This was one of a number of fantasy films from around this decade when thoughts were turning to the supernatural and otherworldly forces, only understandable when you were aware of the enormous loss of life that sent so many pondering the great beyond. But this wasn’t one of those afterlife comedies, unless the years leading to the Stevens’ anniversary counts as life after death, which in a way it was, a reassurance in its manner that no matter how dire things seemed just now there was always a very good chance that the world would survive and it would all be fine for the good folks of this reality. But there was always the threat that another reality would find its way into the one we are familiar with: Clair’s whimsy at work again, thanks to a source by famed author of fanciful tales Lord Dunsany.
So what was the deal with Larry’s experience that was so outrageous that nobody would believe it? It was to do with the newspaper business, for when we head off into flashback around the turn of the century and his office where he is graduating from penning the obituaries to being a proper journalist (though obit writers may balk at not being considered proper journalists as insinuated here). The oldest employee there is Pop Benson, and as Larry and his fellow scribes celebrate, he gets to chuntering about the possibility that he can tell the future since news is always news, be that past, present or future. Pop was played by John Philliber, an actor who had spent his career on the stage but for some reason in the last couple of years of his life took to making film appearances, of which this was the most memorable.
Memorable because Pop seems to be some paranormal figure, maybe an angel, maybe some guardian from beyond our ken, but whatever he hands Larry a newspaper from tomorrow and sends our hero’s life into turmoil. Initially he thinks he can capitalise on having the future in his hands and writes up a theatre robbery, but it merely makes him a suspect, with the phony clairvoyant Sylvia who he has recently asked out his only hope of release from cop Edgar Kennedy’s clutches.
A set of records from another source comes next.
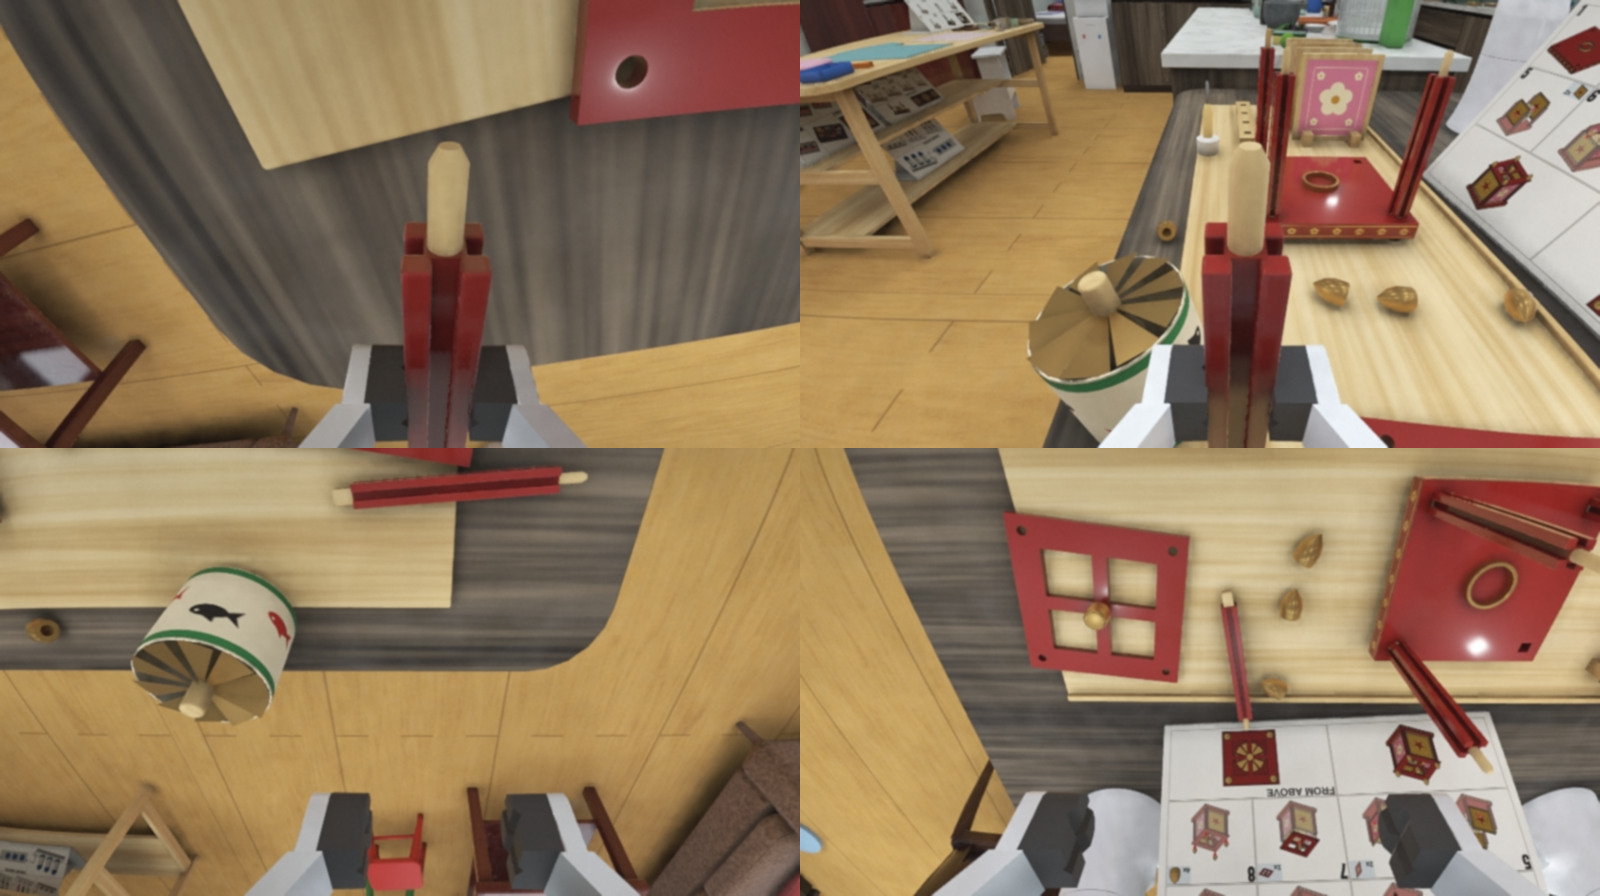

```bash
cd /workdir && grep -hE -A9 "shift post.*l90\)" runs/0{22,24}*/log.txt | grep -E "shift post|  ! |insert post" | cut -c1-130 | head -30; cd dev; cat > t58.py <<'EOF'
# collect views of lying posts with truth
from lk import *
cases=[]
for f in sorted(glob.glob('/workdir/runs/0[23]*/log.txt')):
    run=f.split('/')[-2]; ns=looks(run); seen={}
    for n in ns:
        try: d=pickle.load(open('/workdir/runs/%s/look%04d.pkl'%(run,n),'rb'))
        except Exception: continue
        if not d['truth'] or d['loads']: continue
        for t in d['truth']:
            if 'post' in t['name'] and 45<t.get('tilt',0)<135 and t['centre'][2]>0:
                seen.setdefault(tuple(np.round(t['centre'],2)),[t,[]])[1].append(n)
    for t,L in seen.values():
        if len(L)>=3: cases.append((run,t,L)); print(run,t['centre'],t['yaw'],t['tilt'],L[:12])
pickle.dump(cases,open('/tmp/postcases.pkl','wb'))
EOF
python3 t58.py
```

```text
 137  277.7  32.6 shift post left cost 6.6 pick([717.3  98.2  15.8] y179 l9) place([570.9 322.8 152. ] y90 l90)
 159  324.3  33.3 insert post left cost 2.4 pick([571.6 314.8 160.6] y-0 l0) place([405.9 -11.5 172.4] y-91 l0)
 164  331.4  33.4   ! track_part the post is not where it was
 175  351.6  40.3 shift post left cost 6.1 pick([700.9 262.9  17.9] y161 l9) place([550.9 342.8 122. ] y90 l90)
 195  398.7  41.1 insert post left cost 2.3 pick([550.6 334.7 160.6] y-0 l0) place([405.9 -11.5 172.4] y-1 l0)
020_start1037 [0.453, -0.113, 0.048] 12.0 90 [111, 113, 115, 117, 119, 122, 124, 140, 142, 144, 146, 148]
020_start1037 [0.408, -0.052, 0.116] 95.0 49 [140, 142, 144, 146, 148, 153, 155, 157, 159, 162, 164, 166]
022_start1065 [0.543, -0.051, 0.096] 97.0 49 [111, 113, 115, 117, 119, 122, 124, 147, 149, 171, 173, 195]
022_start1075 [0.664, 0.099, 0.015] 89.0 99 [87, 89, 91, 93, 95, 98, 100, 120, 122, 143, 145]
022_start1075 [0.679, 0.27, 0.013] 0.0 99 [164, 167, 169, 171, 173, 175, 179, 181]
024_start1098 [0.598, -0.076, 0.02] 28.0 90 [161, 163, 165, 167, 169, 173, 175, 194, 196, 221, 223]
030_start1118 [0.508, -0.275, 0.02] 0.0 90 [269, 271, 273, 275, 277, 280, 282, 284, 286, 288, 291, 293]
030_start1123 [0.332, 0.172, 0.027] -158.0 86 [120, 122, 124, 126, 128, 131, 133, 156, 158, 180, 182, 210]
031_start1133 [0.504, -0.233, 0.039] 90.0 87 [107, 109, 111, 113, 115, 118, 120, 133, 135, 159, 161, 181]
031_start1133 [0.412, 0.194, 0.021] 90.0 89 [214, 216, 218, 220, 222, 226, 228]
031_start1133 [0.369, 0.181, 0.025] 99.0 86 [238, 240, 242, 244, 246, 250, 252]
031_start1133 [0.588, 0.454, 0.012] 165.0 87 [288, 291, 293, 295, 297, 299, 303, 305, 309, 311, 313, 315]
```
Incidentally, if you wanted to see a whirlwind romance was this a movie for you: within twenty-four hours of meeting, Larry has proposed to Sylvia and soon they are married, though considering this was Linda Darnell in her prime we were talking about you could understand Larry’s enthusiasm. Jack Oakie was there too as the other half of the psychic act, ramping up the broad comedy to match Powell’s rather brash persona, but as befitting the war years the message was to seize the moment for you just never knew what would in fact happen tomorrow, and it was better that you didn’t for too much foreknowledge could ruin your life. In Clair’s hands, this bit of fluff had some resonance, not a tremendous amount but enough for texture in a sweet, slightly silly fantasy. Music by Robert Stolz.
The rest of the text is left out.